Then you may be an introvert. That doesn't mean you're antisocial; it simply means you need your space. And while it's impossible to place the entire human race into one of two general buckets — "introvert" and "extrovert" — some people are simply more introverted than others. This can be an important factor when seeking out your workplace niche. Obviously, working as a wedding planner, PR coordinator or other job that requires you to be "on" all day will be exhausting and unpleasant. Instead, check out these jobs for introverts that will give you plenty of opportunity to recharge throughout the day.

7 Best Jobs for Introverts

1. Web Developer

Web Developer

Web developers are the architects of cyberspace. They design websites and web content with a mind for performance, usability and visual appeal — a task that requires both technical and creative savvy. These professionals must interact with clients, superiors and coworkers to establish a starting point for their projects, but can then spend the majority of their time engaged in coding and design.

How to become a web developer: An associate degree in web design or a related field is sufficient for most jobs, although some employers prefer to hire those with a bachelor's degree. Web developers must typically be acquainted with a number of different coding languages and applications, like HTML, JavaScript, SQL and Flash.

Web developer salary information:

  • 129,540 workers nationwide (2016)
  • $66,130 median annual wage (2016)
  • 13% projected job growth (2016-2026)

2. Graphic Designer

Graphic Designer

If art is one of your preferred ways to wind down after a long day, you may want to consider a career as a graphic designer. These artists create computer-generated or hand-drawn designs of products, logos, interfaces and more to be used in everything from marketing materials to corporate reports. While graphic designers may be part of a professional team, it is also very possible for them to work independently, or even to collaborate only with one or two particularly close friends or coworkers.

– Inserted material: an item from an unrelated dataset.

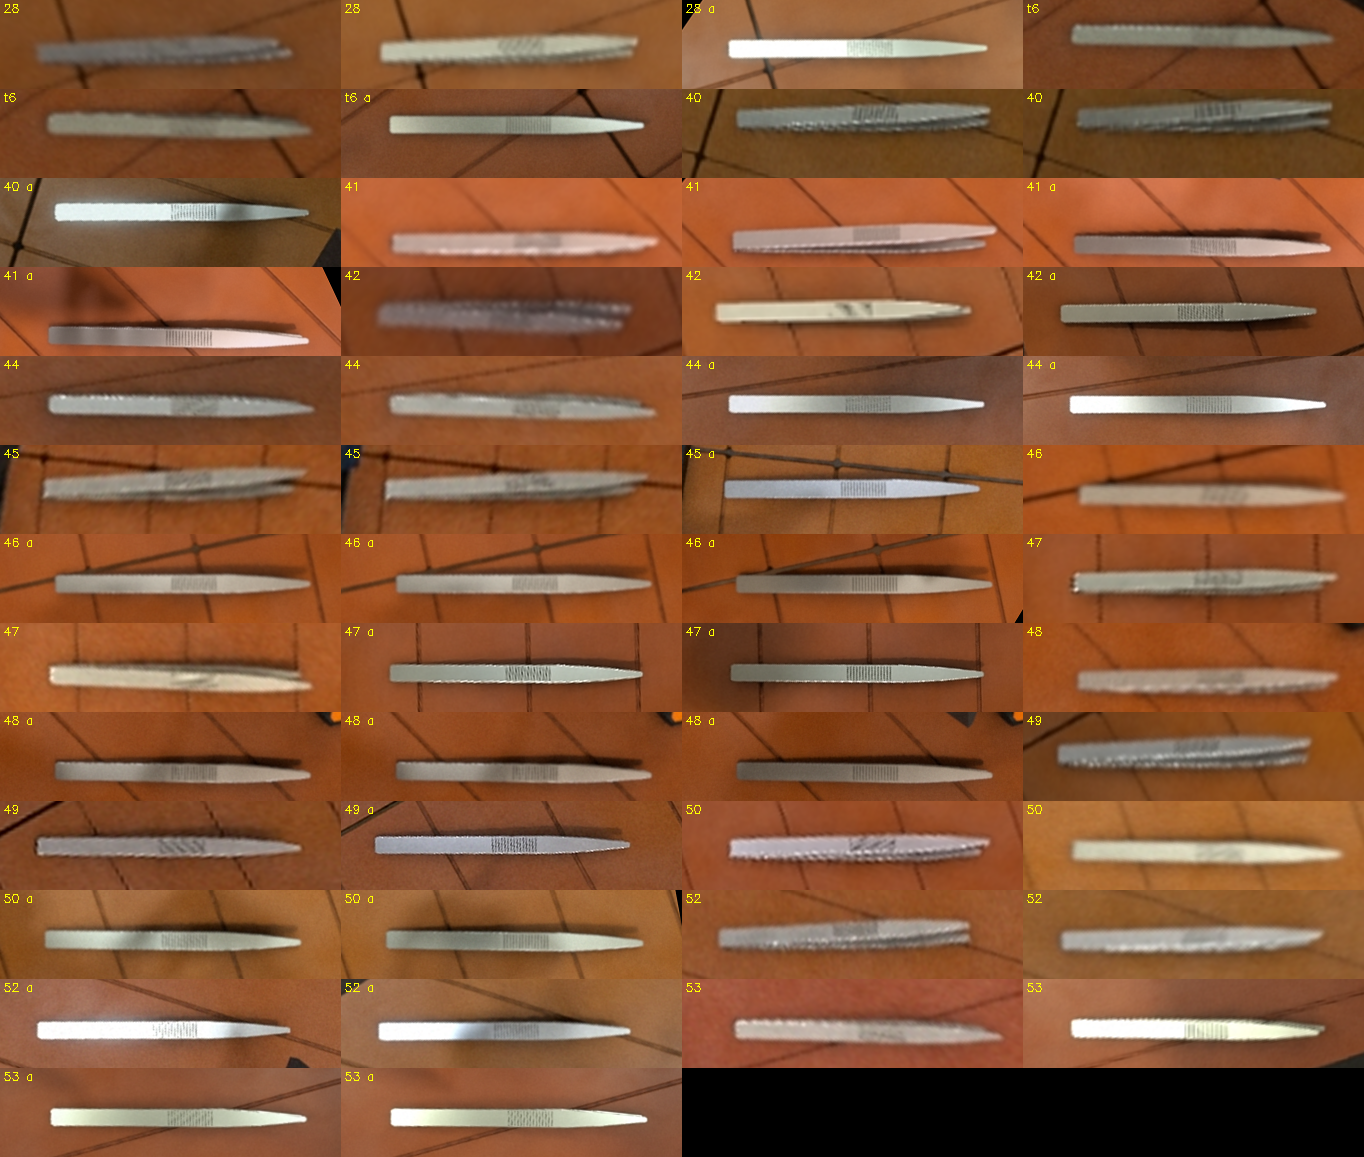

How to become a graphic designer: You'll need an associate or bachelor's degree in graphic design or a related field. A professional portfolio demonstrating your work is also important in order to interest prospective employers.

Graphic designer salary information:

  • 210,710 workers nationwide (2016)
  • $47,640 median annual wage (2016)
  • 5% projected job growth (2016-2026)

3. Court Reporter

Court Reporter

Court reporters have a job in which they are literally expected to sit quietly in the background while other people talk to each other. These professionals attend depositions, trials and other legal proceedings to transcribe everything that is said. Occasionally they may be called upon to read back a part of the transcript, but for the most part, this career is an introvert's dream.

How to become a court reporter: You need to have mad typing skills, and a certificate or associate degree in court reporting wouldn't hurt either.

Court reporter salary information:

  • 17,700 workers nationwide (2016)
  • $51,320 median annual wage (2016)
  • 3% projected job growth (2016-2026)

4. Medical Laboratory Technician

Medical Lab Tech

Medical laboratory techs perform routine medical laboratory tests, usually in general or surgical hospital facilities. They analyze fluids and other specimens, help operate sophisticated lab equipment, and log results into patients' medical records. Some lab techs work under the direction of laboratory managers and alongside other lab professionals, but others spend a great deal of time working alone.

How to become a medical lab tech: Technicians typically need an associate's degree or a postsecondary certificate in order to start work. Some states require they be licensed as well.

Medical laboratory technician salary information:

  • 160,190 workers nationwide (2016)
  • $50,930 median annual wage (2016)
  • 13% projected job growth (2016-2026)

5. Paralegal or Legal Assistant

Paralegal or legal assistant

Lawyers may take the spotlight arguing cases in the courtroom, but it is often the hard work of paralegals and legal assistants that helps get them there. These professionals support attorneys in a variety of areas, from organizing files and drafting documents to conducting key legal research. They can work for firms, corporate legal departments and even the government, but spend a good deal of time researching and documenting cases alone.

How to become a paralegal or legal assistant: Most paralegals and legal assistants have associate degrees in paralegal studies, although bachelor's degrees and certificates in the field are also available. Legal and court documents are increasingly digitized, so today's legal assistants must know their way around a computer as well as a legal library.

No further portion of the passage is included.